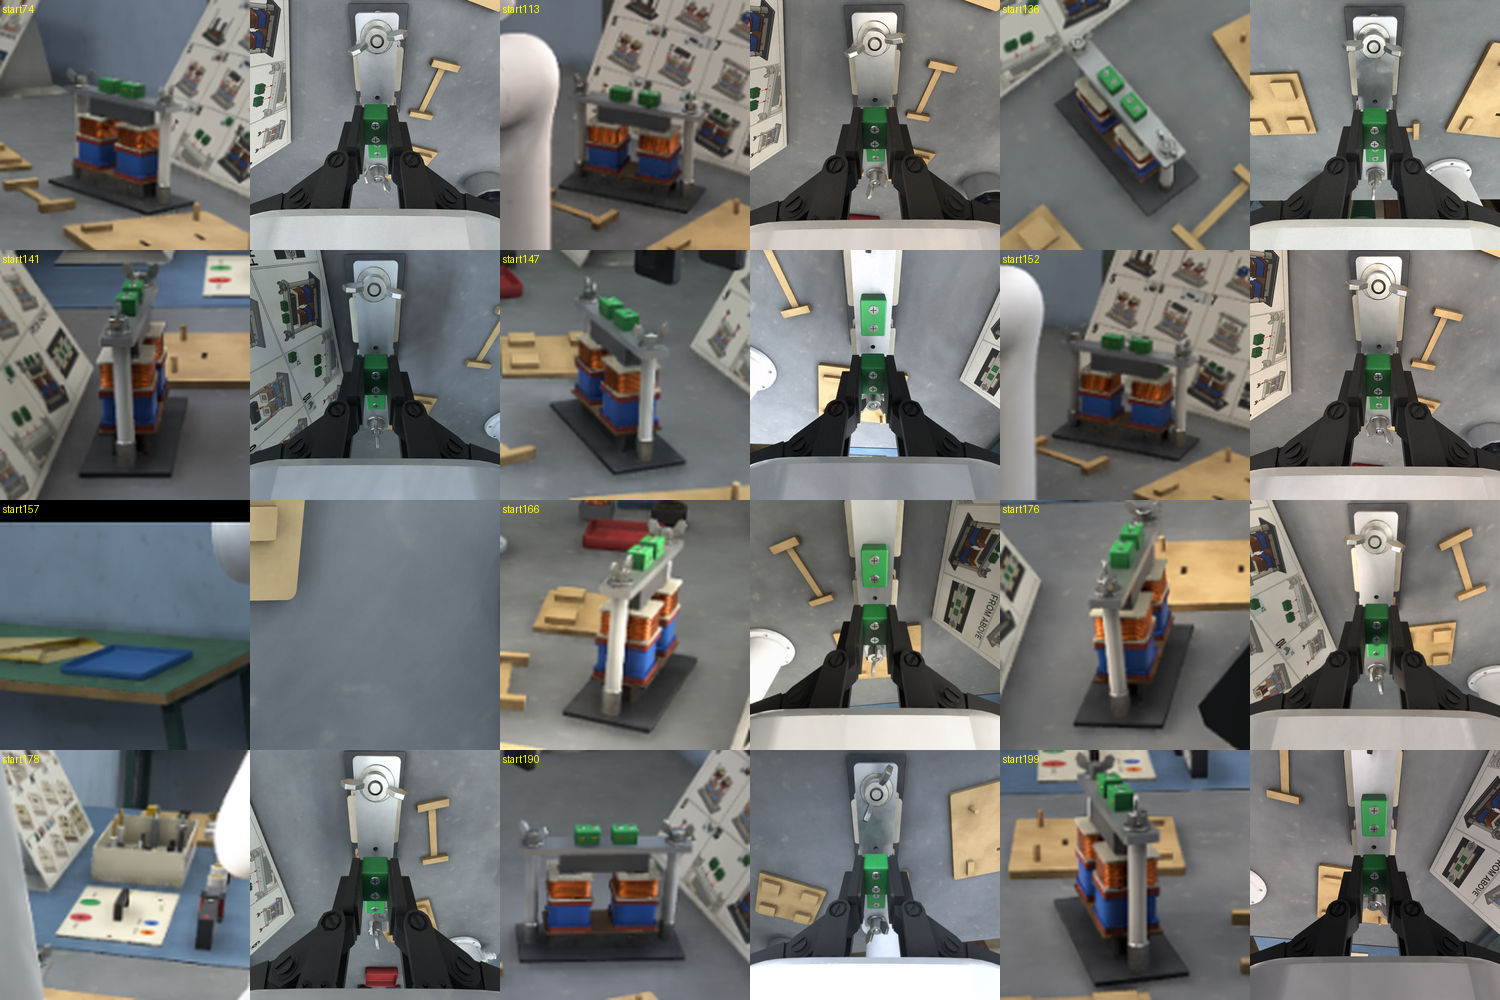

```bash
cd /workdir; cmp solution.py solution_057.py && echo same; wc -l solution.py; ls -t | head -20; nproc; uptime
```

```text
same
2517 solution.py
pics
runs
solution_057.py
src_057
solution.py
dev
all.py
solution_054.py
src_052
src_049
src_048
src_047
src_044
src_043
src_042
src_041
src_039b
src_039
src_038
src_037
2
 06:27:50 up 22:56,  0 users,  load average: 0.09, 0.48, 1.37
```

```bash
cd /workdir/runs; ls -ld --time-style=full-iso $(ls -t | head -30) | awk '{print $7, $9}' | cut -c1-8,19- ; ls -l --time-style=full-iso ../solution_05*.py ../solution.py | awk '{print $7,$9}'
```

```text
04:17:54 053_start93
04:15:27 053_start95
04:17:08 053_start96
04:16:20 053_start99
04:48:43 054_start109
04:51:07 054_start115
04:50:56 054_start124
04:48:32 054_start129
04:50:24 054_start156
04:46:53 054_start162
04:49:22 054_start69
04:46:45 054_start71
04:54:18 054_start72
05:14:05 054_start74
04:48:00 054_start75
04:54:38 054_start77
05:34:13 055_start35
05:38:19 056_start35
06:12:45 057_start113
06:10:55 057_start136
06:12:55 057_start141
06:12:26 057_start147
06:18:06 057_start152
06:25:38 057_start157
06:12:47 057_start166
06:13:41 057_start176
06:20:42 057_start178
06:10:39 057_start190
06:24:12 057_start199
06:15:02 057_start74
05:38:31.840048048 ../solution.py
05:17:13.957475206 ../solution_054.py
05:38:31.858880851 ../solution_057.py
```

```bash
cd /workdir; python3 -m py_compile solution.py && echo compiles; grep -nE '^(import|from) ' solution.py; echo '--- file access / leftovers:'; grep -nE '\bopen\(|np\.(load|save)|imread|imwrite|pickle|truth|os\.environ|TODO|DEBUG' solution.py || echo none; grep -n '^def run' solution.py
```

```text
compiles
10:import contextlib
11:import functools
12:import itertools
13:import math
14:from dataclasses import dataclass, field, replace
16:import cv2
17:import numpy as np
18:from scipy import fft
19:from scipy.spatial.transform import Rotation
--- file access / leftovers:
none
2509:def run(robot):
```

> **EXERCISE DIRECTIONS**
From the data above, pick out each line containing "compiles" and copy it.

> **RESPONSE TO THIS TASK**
cd /workdir; python3 -m py_compile solution.py && echo compiles; grep -nE '^(import|from) ' solution.py; echo '--- file access / leftovers:'; grep -nE '\bopen\(|np\.(load|save)|imread|imwrite|pickle|truth|os\.environ|TODO|DEBUG' solution.py || echo none; grep -n '^def run' solution.py
compiles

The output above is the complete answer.